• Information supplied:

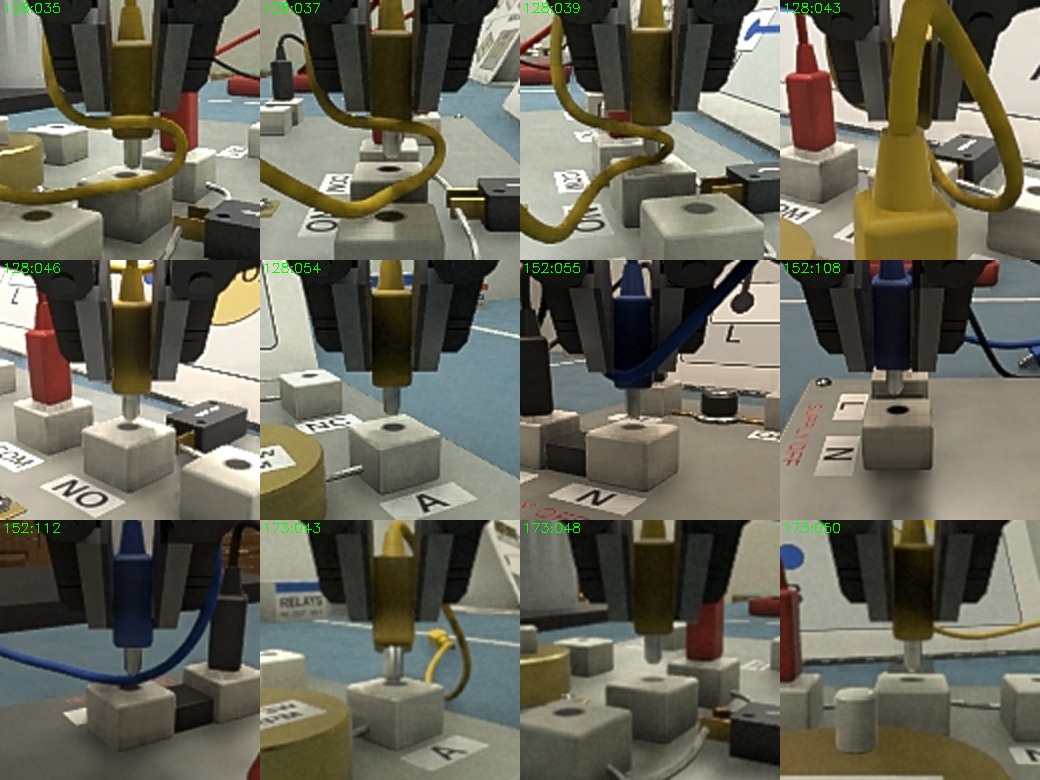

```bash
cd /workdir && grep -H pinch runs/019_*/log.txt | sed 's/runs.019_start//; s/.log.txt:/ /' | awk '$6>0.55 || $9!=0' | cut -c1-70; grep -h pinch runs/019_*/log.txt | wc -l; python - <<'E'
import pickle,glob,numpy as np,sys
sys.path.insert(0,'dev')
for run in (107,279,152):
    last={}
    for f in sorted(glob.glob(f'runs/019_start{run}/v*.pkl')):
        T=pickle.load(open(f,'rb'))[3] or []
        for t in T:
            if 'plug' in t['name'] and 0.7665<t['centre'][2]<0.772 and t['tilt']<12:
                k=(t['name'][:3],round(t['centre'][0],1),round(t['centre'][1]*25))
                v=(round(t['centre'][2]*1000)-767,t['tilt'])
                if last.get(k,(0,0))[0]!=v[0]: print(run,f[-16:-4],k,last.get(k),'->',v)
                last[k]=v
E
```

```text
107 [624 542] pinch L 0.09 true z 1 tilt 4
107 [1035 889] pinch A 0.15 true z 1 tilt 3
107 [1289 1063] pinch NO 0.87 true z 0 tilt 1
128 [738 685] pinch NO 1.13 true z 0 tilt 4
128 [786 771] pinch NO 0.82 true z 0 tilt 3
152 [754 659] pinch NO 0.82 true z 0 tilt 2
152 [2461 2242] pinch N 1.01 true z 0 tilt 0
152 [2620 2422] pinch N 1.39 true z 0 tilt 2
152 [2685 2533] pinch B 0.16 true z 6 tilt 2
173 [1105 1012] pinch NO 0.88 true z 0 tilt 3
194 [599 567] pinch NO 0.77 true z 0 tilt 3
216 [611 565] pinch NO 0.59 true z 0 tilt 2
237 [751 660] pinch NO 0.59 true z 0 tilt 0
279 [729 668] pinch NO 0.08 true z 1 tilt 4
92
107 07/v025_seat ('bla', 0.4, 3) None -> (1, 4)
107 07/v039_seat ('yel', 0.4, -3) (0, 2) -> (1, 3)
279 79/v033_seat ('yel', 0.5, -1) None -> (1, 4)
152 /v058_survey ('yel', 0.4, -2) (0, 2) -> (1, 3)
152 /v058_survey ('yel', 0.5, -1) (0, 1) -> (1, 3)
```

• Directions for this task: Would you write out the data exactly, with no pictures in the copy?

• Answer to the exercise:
```bash
cd /workdir && grep -H pinch runs/019_*/log.txt | sed 's/runs.019_start//; s/.log.txt:/ /' | awk '$6>0.55 || $9!=0' | cut -c1-70; grep -h pinch runs/019_*/log.txt | wc -l; python - <<'E'
import pickle,glob,numpy as np,sys
sys.path.insert(0,'dev')
for run in (107,279,152):
    last={}
    for f in sorted(glob.glob(f'runs/019_start{run}/v*.pkl')):
        T=pickle.load(open(f,'rb'))[3] or []
        for t in T:
            if 'plug' in t['name'] and 0.7665<t['centre'][2]<0.772 and t['tilt']<12:
                k=(t['name'][:3],round(t['centre'][0],1),round(t['centre'][1]*25))
                v=(round(t['centre'][2]*1000)-767,t['tilt'])
                if last.get(k,(0,0))[0]!=v[0]: print(run,f[-16:-4],k,last.get(k),'->',v)
                last[k]=v
E
```

```text
107 [624 542] pinch L 0.09 true z 1 tilt 4
107 [1035 889] pinch A 0.15 true z 1 tilt 3
107 [1289 1063] pinch NO 0.87 true z 0 tilt 1
128 [738 685] pinch NO 1.13 true z 0 tilt 4
128 [786 771] pinch NO 0.82 true z 0 tilt 3
152 [754 659] pinch NO 0.82 true z 0 tilt 2
152 [2461 2242] pinch N 1.01 true z 0 tilt 0
152 [2620 2422] pinch N 1.39 true z 0 tilt 2
152 [2685 2533] pinch B 0.16 true z 6 tilt 2
173 [1105 1012] pinch NO 0.88 true z 0 tilt 3
194 [599 567] pinch NO 0.77 true z 0 tilt 3
216 [611 565] pinch NO 0.59 true z 0 tilt 2
237 [751 660] pinch NO 0.59 true z 0 tilt 0
279 [729 668] pinch NO 0.08 true z 1 tilt 4
92
107 07/v025_seat ('bla', 0.4, 3) None -> (1, 4)
107 07/v039_seat ('yel', 0.4, -3) (0, 2) -> (1, 3)
279 79/v033_seat ('yel', 0.5, -1) None -> (1, 4)
152 /v058_survey ('yel', 0.4, -2) (0, 2) -> (1, 3)
152 /v058_survey ('yel', 0.5, -1) (0, 1) -> (1, 3)
```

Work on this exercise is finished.